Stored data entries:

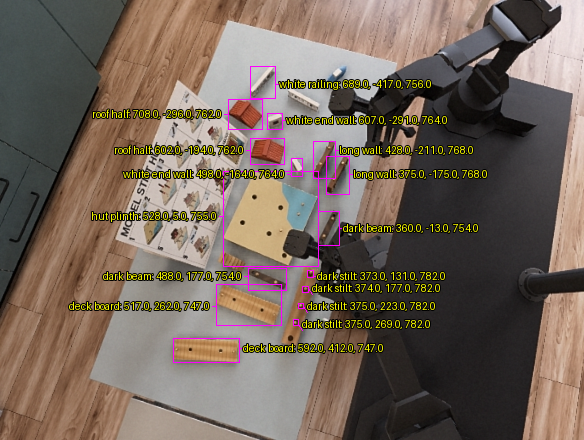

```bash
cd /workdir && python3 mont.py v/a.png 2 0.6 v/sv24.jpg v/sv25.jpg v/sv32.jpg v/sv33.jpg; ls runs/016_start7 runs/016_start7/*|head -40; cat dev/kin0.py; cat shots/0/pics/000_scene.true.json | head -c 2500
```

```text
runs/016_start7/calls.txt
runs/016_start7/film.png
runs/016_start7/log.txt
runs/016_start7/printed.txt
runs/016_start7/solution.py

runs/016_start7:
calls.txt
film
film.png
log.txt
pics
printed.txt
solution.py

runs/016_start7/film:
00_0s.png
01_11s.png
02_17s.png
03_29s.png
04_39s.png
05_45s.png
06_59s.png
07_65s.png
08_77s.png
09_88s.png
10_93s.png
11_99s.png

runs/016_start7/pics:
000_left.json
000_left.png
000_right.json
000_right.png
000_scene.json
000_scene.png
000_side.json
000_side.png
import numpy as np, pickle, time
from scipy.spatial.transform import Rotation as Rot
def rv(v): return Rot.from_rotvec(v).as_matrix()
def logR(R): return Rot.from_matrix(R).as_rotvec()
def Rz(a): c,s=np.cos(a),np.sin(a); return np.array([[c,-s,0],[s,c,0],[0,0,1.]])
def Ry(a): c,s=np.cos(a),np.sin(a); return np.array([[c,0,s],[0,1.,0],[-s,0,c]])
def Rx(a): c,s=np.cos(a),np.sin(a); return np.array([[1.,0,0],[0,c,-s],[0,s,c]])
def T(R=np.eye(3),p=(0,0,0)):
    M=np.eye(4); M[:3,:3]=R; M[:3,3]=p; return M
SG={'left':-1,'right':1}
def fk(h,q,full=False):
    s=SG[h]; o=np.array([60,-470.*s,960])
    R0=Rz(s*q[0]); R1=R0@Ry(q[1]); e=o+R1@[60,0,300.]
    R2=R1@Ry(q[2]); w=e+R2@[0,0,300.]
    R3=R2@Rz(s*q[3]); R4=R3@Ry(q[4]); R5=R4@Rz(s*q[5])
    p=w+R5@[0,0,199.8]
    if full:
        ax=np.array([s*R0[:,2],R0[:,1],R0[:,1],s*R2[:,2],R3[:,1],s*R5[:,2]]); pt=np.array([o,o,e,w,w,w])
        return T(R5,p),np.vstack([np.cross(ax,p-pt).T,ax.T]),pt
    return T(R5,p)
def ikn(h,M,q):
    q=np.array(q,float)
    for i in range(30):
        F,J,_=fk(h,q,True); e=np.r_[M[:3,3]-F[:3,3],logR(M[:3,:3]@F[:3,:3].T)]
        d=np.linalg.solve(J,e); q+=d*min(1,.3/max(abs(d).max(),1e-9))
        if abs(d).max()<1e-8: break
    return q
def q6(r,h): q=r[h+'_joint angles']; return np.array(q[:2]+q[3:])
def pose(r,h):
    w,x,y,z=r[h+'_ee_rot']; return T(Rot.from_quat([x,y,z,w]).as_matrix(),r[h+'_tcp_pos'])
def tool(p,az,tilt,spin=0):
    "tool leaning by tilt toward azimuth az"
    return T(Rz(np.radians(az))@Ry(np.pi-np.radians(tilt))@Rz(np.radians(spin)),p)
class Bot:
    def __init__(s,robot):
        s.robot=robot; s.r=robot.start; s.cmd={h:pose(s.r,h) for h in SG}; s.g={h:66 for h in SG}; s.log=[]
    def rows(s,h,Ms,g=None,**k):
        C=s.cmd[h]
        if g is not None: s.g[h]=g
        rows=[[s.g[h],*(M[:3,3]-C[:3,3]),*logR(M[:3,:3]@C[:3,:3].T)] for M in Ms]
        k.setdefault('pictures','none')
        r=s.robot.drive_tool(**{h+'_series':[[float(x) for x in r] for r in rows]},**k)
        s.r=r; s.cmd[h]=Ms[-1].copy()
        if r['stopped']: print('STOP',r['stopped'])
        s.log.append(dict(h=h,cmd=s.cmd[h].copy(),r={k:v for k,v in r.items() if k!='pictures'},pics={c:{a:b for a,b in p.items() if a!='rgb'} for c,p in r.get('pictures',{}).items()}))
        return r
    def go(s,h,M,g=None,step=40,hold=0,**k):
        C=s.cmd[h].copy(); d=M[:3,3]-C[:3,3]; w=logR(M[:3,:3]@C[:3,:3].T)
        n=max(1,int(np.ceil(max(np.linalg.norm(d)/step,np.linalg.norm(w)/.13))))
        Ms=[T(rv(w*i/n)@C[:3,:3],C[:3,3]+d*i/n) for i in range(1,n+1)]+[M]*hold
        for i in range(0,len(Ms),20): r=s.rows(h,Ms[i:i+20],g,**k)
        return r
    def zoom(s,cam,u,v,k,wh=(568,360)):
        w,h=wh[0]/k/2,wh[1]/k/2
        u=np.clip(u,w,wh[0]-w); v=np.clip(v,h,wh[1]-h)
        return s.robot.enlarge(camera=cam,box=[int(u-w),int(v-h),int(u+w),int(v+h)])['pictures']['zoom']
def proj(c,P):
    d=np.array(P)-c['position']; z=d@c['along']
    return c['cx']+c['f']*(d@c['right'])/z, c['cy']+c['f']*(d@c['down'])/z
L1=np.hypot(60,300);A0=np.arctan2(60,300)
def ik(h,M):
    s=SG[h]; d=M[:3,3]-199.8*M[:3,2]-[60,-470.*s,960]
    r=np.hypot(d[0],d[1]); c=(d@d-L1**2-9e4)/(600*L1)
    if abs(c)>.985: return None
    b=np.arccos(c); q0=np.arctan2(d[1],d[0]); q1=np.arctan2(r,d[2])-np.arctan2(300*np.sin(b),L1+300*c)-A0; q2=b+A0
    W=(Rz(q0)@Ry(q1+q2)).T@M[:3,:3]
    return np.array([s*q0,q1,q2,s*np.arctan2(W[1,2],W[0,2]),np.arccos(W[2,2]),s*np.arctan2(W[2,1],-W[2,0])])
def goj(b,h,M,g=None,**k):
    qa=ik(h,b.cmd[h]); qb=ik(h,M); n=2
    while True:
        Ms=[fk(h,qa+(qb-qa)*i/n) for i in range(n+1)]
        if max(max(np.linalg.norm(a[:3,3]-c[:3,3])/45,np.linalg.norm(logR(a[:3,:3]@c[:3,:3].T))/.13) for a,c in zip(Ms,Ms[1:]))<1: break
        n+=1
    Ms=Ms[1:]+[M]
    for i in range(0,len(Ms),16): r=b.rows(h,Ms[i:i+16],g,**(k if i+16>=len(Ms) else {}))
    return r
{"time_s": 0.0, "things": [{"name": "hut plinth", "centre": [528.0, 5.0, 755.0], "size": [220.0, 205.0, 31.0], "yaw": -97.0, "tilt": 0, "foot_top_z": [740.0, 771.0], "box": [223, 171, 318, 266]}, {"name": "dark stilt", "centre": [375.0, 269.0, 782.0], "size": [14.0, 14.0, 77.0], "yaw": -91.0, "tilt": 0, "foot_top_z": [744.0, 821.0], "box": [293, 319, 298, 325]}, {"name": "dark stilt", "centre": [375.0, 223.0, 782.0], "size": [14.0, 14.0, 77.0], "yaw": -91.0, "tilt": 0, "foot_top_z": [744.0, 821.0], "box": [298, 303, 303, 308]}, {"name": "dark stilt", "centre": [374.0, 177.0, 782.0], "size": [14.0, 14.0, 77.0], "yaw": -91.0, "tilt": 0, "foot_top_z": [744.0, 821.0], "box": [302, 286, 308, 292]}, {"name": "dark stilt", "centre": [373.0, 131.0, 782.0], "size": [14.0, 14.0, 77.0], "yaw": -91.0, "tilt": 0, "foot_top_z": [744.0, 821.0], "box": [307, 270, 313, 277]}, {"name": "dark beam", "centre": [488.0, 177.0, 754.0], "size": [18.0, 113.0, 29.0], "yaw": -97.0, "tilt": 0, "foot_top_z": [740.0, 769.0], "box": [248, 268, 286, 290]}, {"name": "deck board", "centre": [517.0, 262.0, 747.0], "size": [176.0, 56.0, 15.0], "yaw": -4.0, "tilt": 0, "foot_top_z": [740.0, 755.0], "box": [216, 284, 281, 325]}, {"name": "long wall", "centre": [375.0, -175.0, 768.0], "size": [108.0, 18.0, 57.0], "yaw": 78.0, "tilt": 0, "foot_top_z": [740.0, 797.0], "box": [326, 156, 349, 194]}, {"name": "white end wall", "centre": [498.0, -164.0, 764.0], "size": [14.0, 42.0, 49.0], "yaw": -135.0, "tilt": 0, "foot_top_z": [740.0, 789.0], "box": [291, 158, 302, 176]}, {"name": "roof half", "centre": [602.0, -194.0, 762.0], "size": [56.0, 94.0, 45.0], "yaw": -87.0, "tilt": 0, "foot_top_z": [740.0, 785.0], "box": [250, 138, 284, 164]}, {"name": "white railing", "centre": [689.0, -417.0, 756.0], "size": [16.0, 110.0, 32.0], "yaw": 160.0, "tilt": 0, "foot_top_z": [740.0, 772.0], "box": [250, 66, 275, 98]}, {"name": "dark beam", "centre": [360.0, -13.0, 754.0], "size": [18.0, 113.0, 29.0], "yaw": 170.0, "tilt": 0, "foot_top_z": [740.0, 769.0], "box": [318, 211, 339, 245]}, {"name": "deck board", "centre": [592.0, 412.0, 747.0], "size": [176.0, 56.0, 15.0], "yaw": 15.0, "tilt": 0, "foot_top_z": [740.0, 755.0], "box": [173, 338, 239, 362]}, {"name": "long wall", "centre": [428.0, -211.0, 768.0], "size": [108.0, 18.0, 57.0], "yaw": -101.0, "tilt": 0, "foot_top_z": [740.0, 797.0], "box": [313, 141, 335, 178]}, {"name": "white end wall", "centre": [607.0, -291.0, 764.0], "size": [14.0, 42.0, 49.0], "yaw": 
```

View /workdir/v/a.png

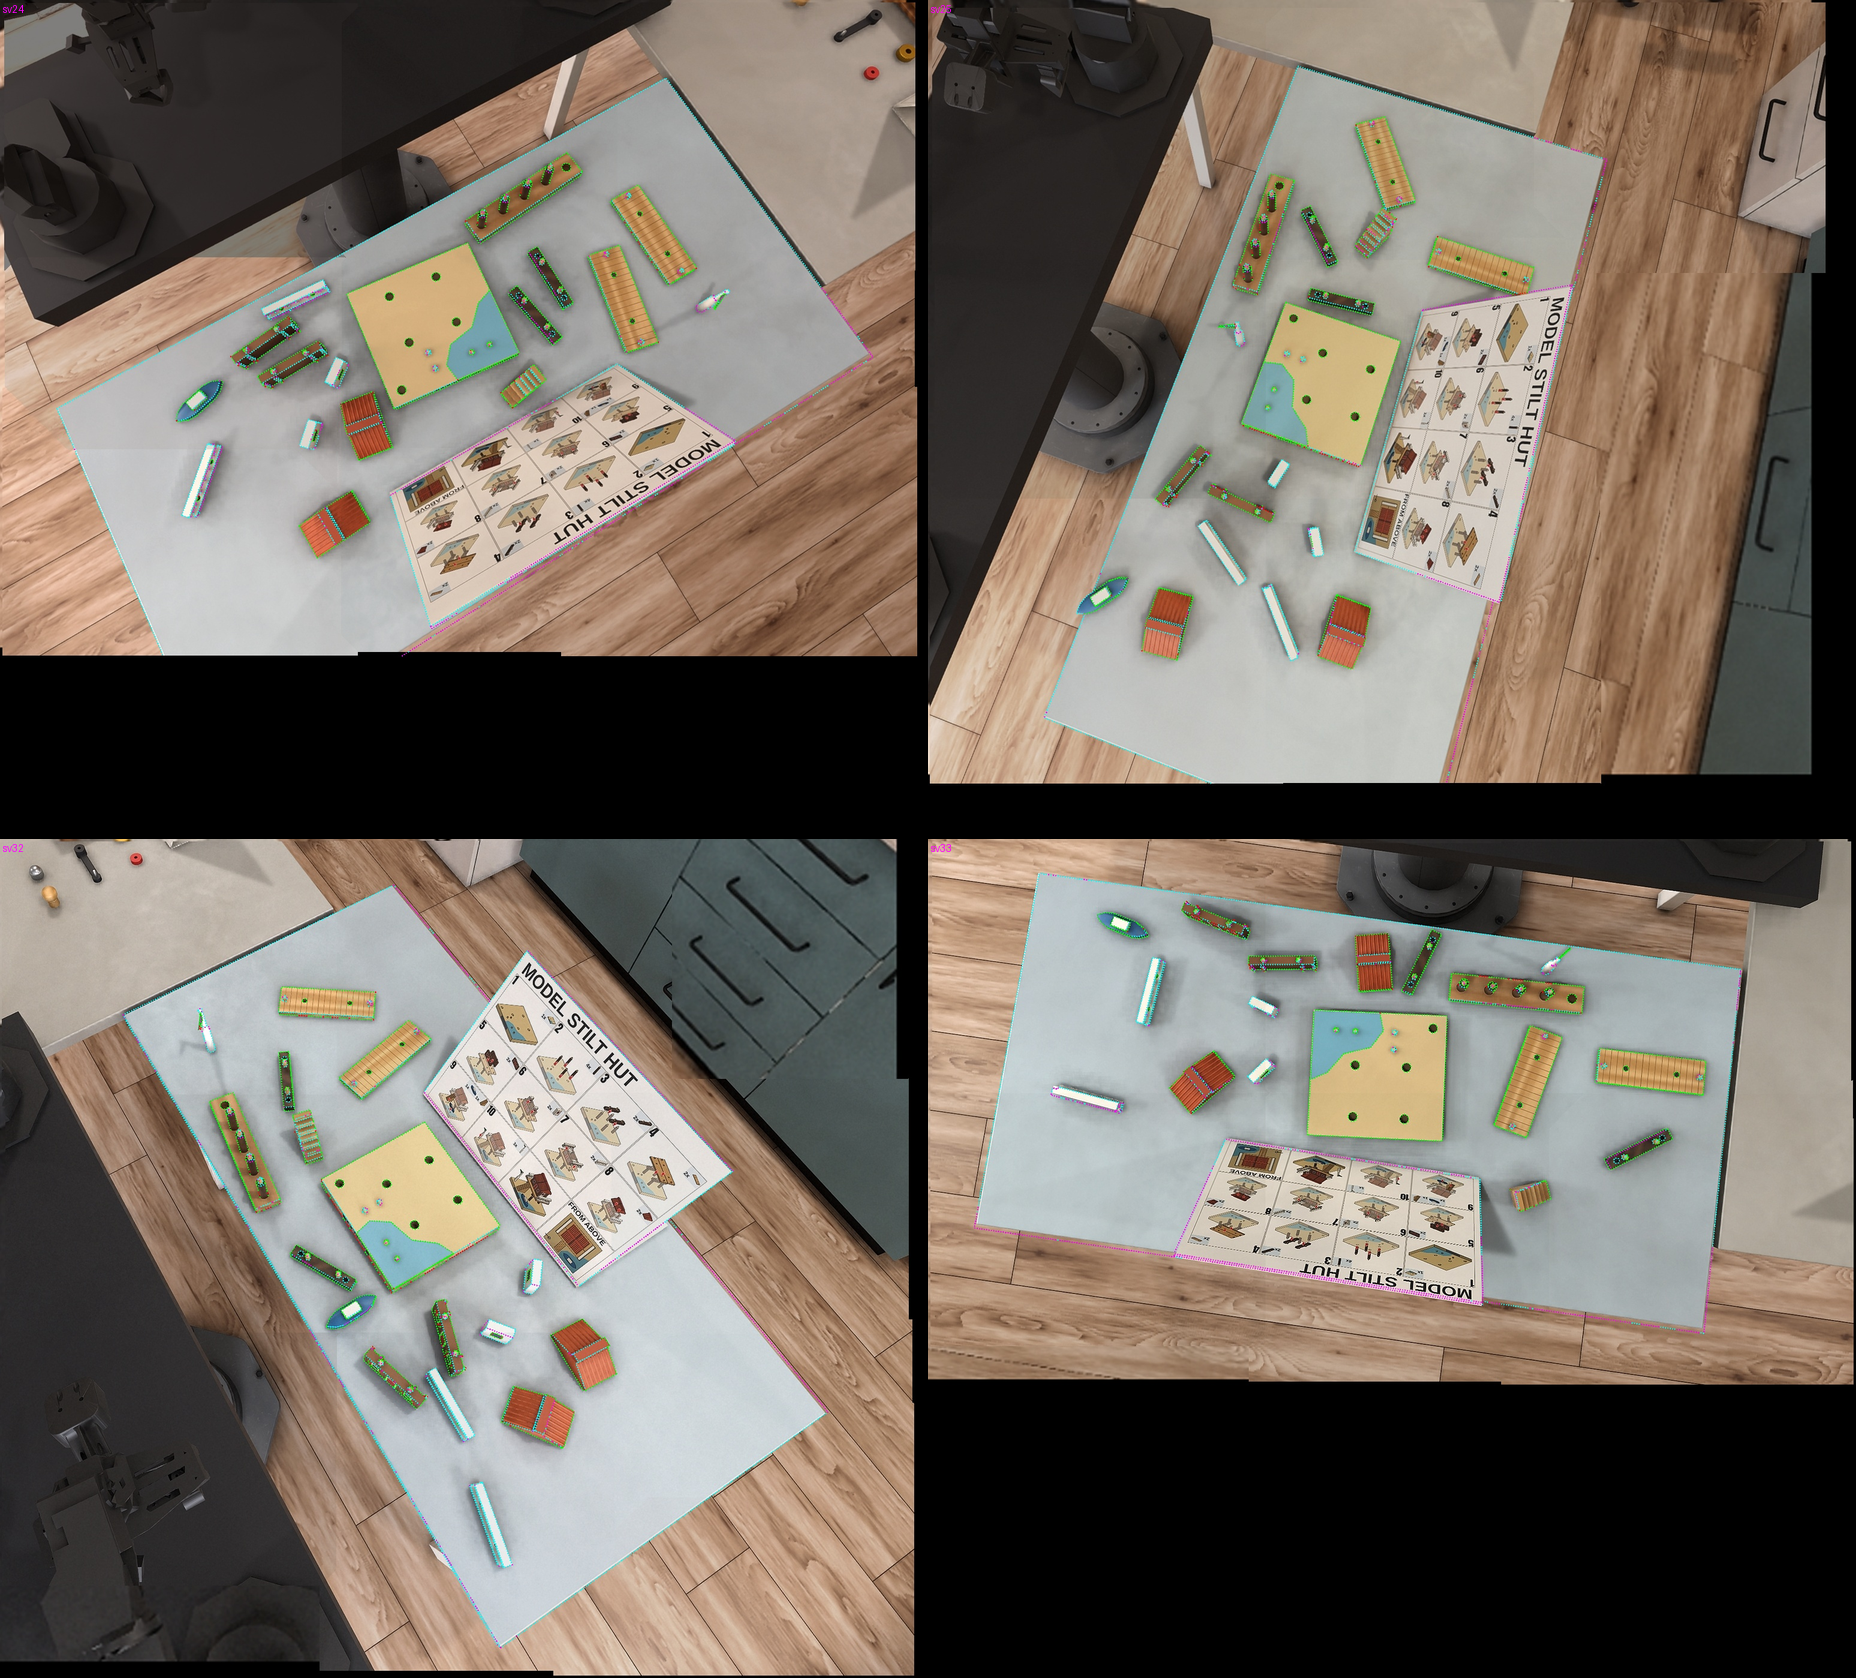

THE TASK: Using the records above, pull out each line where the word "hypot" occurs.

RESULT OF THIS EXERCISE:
L1=np.hypot(60,300);A0=np.arctan2(60,300)
    r=np.hypot(d[0],d[1]); c=(d@d-L1**2-9e4)/(600*L1)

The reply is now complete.